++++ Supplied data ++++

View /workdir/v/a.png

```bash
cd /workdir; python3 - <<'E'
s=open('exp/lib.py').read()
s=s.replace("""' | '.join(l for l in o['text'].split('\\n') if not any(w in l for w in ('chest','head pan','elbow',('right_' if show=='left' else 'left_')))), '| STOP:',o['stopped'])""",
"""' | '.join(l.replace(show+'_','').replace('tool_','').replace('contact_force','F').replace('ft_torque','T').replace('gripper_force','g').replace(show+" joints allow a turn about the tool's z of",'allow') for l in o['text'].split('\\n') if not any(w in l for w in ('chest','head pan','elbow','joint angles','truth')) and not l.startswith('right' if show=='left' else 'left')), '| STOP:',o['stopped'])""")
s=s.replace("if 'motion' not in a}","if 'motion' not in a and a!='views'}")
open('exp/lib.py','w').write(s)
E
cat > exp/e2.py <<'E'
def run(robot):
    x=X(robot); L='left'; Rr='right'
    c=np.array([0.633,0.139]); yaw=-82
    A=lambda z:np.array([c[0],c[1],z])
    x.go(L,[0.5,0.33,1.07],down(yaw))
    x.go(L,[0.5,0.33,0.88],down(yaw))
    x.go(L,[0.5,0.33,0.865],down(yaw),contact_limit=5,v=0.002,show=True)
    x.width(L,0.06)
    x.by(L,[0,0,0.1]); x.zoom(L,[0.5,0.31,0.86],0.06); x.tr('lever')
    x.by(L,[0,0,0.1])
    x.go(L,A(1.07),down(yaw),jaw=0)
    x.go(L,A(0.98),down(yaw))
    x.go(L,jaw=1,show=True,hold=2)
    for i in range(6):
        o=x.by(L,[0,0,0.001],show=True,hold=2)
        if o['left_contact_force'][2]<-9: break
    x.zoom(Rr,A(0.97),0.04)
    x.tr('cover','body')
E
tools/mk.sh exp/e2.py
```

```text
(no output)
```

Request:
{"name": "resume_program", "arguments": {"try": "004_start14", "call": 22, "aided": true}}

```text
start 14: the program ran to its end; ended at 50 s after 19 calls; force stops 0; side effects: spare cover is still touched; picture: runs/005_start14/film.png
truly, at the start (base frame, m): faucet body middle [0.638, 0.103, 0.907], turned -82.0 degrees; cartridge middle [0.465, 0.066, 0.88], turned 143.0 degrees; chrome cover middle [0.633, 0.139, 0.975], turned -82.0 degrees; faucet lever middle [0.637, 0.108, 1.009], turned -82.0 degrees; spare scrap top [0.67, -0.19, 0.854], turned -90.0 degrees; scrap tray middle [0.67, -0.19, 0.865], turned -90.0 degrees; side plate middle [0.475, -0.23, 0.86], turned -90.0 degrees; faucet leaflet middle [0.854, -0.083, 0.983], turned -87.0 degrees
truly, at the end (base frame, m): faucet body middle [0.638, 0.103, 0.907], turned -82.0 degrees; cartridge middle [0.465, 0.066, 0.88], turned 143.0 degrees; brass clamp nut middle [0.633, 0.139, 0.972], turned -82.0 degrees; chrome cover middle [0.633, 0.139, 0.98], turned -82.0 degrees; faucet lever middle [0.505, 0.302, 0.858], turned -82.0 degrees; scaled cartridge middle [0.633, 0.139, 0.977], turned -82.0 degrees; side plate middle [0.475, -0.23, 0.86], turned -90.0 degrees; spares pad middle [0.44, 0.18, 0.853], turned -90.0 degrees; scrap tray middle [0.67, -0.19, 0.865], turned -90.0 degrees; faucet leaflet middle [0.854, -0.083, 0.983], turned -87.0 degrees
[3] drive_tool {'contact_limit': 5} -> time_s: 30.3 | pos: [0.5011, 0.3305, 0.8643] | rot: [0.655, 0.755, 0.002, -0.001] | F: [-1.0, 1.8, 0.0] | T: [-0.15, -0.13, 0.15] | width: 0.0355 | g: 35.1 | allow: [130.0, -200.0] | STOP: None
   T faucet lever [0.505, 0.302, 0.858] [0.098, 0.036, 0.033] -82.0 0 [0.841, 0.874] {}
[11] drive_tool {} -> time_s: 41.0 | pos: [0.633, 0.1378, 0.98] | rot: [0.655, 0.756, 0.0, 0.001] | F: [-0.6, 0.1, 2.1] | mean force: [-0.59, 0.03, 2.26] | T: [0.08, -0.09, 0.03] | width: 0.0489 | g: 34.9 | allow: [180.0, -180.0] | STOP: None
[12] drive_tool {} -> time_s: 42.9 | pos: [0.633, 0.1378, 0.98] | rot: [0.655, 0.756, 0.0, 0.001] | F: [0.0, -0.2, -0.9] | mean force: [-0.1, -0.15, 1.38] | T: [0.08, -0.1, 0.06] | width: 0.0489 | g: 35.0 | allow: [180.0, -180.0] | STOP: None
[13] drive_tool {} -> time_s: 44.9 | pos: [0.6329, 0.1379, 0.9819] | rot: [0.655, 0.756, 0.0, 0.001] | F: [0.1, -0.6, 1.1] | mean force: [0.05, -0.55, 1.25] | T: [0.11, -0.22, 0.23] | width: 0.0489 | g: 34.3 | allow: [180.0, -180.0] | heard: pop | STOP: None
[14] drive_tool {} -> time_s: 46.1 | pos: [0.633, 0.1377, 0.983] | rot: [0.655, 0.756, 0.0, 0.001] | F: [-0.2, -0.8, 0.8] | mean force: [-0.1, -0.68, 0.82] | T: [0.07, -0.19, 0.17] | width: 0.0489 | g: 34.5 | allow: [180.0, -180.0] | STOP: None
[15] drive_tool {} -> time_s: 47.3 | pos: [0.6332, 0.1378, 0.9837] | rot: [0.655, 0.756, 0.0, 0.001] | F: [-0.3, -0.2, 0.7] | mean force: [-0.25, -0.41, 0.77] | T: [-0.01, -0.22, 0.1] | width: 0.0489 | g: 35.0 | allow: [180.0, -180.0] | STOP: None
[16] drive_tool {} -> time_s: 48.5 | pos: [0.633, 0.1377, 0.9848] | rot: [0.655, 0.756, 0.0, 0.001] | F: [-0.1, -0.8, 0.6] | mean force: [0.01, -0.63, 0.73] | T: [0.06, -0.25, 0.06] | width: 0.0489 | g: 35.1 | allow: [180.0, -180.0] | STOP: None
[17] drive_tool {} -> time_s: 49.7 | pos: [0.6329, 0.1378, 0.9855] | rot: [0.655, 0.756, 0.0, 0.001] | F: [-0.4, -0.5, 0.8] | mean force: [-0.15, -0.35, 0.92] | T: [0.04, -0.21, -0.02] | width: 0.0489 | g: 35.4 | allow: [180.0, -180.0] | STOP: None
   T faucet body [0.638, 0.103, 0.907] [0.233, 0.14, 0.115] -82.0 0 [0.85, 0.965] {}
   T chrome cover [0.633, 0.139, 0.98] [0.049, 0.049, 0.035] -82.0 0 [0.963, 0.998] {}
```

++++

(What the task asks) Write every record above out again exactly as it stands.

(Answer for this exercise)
View /workdir/v/a.png

```bash
cd /workdir; python3 - <<'E'
s=open('exp/lib.py').read()
s=s.replace("""' | '.join(l for l in o['text'].split('\\n') if not any(w in l for w in ('chest','head pan','elbow',('right_' if show=='left' else 'left_')))), '| STOP:',o['stopped'])""",
"""' | '.join(l.replace(show+'_','').replace('tool_','').replace('contact_force','F').replace('ft_torque','T').replace('gripper_force','g').replace(show+" joints allow a turn about the tool's z of",'allow') for l in o['text'].split('\\n') if not any(w in l for w in ('chest','head pan','elbow','joint angles','truth')) and not l.startswith('right' if show=='left' else 'left')), '| STOP:',o['stopped'])""")
s=s.replace("if 'motion' not in a}","if 'motion' not in a and a!='views'}")
open('exp/lib.py','w').write(s)
E
cat > exp/e2.py <<'E'
def run(robot):
    x=X(robot); L='left'; Rr='right'
    c=np.array([0.633,0.139]); yaw=-82
    A=lambda z:np.array([c[0],c[1],z])
    x.go(L,[0.5,0.33,1.07],down(yaw))
    x.go(L,[0.5,0.33,0.88],down(yaw))
    x.go(L,[0.5,0.33,0.865],down(yaw),contact_limit=5,v=0.002,show=True)
    x.width(L,0.06)
    x.by(L,[0,0,0.1]); x.zoom(L,[0.5,0.31,0.86],0.06); x.tr('lever')
    x.by(L,[0,0,0.1])
    x.go(L,A(1.07),down(yaw),jaw=0)
    x.go(L,A(0.98),down(yaw))
    x.go(L,jaw=1,show=True,hold=2)
    for i in range(6):
        o=x.by(L,[0,0,0.001],show=True,hold=2)
        if o['left_contact_force'][2]<-9: break
    x.zoom(Rr,A(0.97),0.04)
    x.tr('cover','body')
E
tools/mk.sh exp/e2.py
```

```text
(no output)
```

Request:
{"name": "resume_program", "arguments": {"try": "004_start14", "call": 22, "aided": true}}

```text
start 14: the program ran to its end; ended at 50 s after 19 calls; force stops 0; side effects: spare cover is still touched; picture: runs/005_start14/film.png
truly, at the start (base frame, m): faucet body middle [0.638, 0.103, 0.907], turned -82.0 degrees; cartridge middle [0.465, 0.066, 0.88], turned 143.0 degrees; chrome cover middle [0.633, 0.139, 0.975], turned -82.0 degrees; faucet lever middle [0.637, 0.108, 1.009], turned -82.0 degrees; spare scrap top [0.67, -0.19, 0.854], turned -90.0 degrees; scrap tray middle [0.67, -0.19, 0.865], turned -90.0 degrees; side plate middle [0.475, -0.23, 0.86], turned -90.0 degrees; faucet leaflet middle [0.854, -0.083, 0.983], turned -87.0 degrees
truly, at the end (base frame, m): faucet body middle [0.638, 0.103, 0.907], turned -82.0 degrees; cartridge middle [0.465, 0.066, 0.88], turned 143.0 degrees; brass clamp nut middle [0.633, 0.139, 0.972], turned -82.0 degrees; chrome cover middle [0.633, 0.139, 0.98], turned -82.0 degrees; faucet lever middle [0.505, 0.302, 0.858], turned -82.0 degrees; scaled cartridge middle [0.633, 0.139, 0.977], turned -82.0 degrees; side plate middle [0.475, -0.23, 0.86], turned -90.0 degrees; spares pad middle [0.44, 0.18, 0.853], turned -90.0 degrees; scrap tray middle [0.67, -0.19, 0.865], turned -90.0 degrees; faucet leaflet middle [0.854, -0.083, 0.983], turned -87.0 degrees
[3] drive_tool {'contact_limit': 5} -> time_s: 30.3 | pos: [0.5011, 0.3305, 0.8643] | rot: [0.655, 0.755, 0.002, -0.001] | F: [-1.0, 1.8, 0.0] | T: [-0.15, -0.13, 0.15] | width: 0.0355 | g: 35.1 | allow: [130.0, -200.0] | STOP: None
   T faucet lever [0.505, 0.302, 0.858] [0.098, 0.036, 0.033] -82.0 0 [0.841, 0.874] {}
[11] drive_tool {} -> time_s: 41.0 | pos: [0.633, 0.1378, 0.98] | rot: [0.655, 0.756, 0.0, 0.001] | F: [-0.6, 0.1, 2.1] | mean force: [-0.59, 0.03, 2.26] | T: [0.08, -0.09, 0.03] | width: 0.0489 | g: 34.9 | allow: [180.0, -180.0] | STOP: None
[12] drive_tool {} -> time_s: 42.9 | pos: [0.633, 0.1378, 0.98] | rot: [0.655, 0.756, 0.0, 0.001] | F: [0.0, -0.2, -0.9] | mean force: [-0.1, -0.15, 1.38] | T: [0.08, -0.1, 0.06] | width: 0.0489 | g: 35.0 | allow: [180.0, -180.0] | STOP: None
[13] drive_tool {} -> time_s: 44.9 | pos: [0.6329, 0.1379, 0.9819] | rot: [0.655, 0.756, 0.0, 0.001] | F: [0.1, -0.6, 1.1] | mean force: [0.05, -0.55, 1.25] | T: [0.11, -0.22, 0.23] | width: 0.0489 | g: 34.3 | allow: [180.0, -180.0] | heard: pop | STOP: None
[14] drive_tool {} -> time_s: 46.1 | pos: [0.633, 0.1377, 0.983] | rot: [0.655, 0.756, 0.0, 0.001] | F: [-0.2, -0.8, 0.8] | mean force: [-0.1, -0.68, 0.82] | T: [0.07, -0.19, 0.17] | width: 0.0489 | g: 34.5 | allow: [180.0, -180.0] | STOP: None
[15] drive_tool {} -> time_s: 47.3 | pos: [0.6332, 0.1378, 0.9837] | rot: [0.655, 0.756, 0.0, 0.001] | F: [-0.3, -0.2, 0.7] | mean force: [-0.25, -0.41, 0.77] | T: [-0.01, -0.22, 0.1] | width: 0.0489 | g: 35.0 | allow: [180.0, -180.0] | STOP: None
[16] drive_tool {} -> time_s: 48.5 | pos: [0.633, 0.1377, 0.9848] | rot: [0.655, 0.756, 0.0, 0.001] | F: [-0.1, -0.8, 0.6] | mean force: [0.01, -0.63, 0.73] | T: [0.06, -0.25, 0.06] | width: 0.0489 | g: 35.1 | allow: [180.0, -180.0] | STOP: None
[17] drive_tool {} -> time_s: 49.7 | pos: [0.6329, 0.1378, 0.9855] | rot: [0.655, 0.756, 0.0, 0.001] | F: [-0.4, -0.5, 0.8] | mean force: [-0.15, -0.35, 0.92] | T: [0.04, -0.21, -0.02] | width: 0.0489 | g: 35.4 | allow: [180.0, -180.0] | STOP: None
   T faucet body [0.638, 0.103, 0.907] [0.233, 0.14, 0.115] -82.0 0 [0.85, 0.965] {}
   T chrome cover [0.633, 0.139, 0.98] [0.049, 0.049, 0.035] -82.0 0 [0.963, 0.998] {}
```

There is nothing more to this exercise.